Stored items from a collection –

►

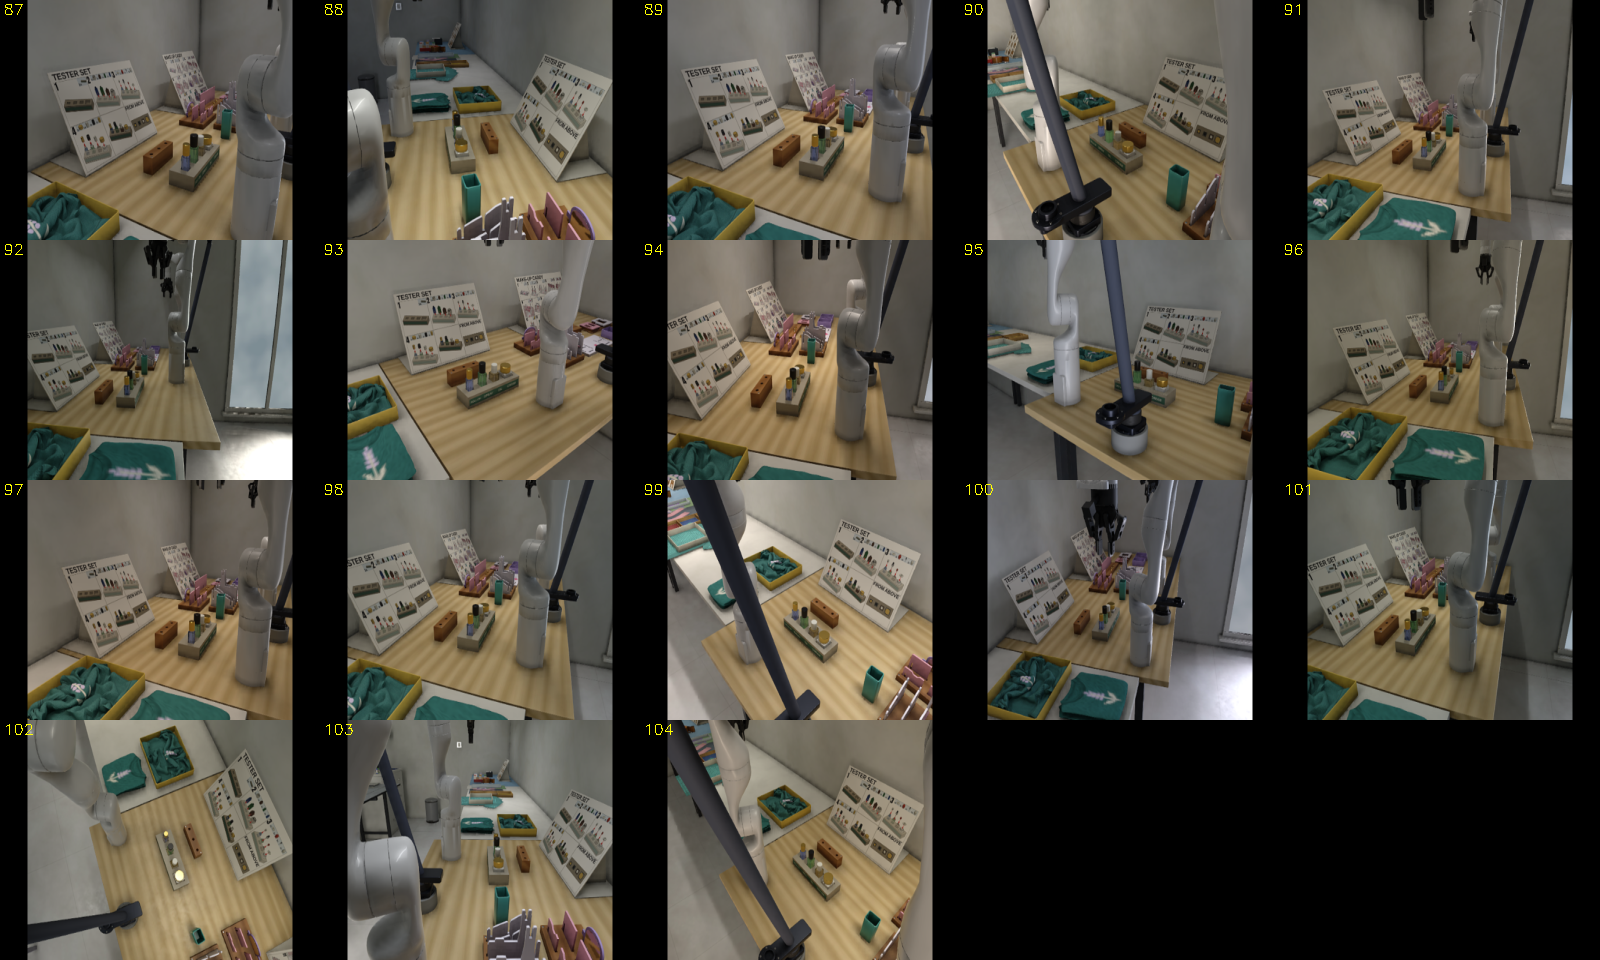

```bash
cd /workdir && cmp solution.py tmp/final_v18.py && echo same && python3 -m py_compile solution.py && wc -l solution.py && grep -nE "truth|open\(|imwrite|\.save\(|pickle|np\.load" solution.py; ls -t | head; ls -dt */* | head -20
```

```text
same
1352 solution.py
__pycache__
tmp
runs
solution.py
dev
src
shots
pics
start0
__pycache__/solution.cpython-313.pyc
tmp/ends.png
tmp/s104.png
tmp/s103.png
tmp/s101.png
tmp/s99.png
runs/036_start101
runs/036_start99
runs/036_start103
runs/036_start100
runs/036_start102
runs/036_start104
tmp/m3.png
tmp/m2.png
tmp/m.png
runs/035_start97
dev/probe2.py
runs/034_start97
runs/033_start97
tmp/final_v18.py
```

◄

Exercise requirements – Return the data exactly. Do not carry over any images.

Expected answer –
```bash
cd /workdir && cmp solution.py tmp/final_v18.py && echo same && python3 -m py_compile solution.py && wc -l solution.py && grep -nE "truth|open\(|imwrite|\.save\(|pickle|np\.load" solution.py; ls -t | head; ls -dt */* | head -20
```

```text
same
1352 solution.py
__pycache__
tmp
runs
solution.py
dev
src
shots
pics
start0
__pycache__/solution.cpython-313.pyc
tmp/ends.png
tmp/s104.png
tmp/s103.png
tmp/s101.png
tmp/s99.png
runs/036_start101
runs/036_start99
runs/036_start103
runs/036_start100
runs/036_start102
runs/036_start104
tmp/m3.png
tmp/m2.png
tmp/m.png
runs/035_start97
dev/probe2.py
runs/034_start97
runs/033_start97
tmp/final_v18.py
```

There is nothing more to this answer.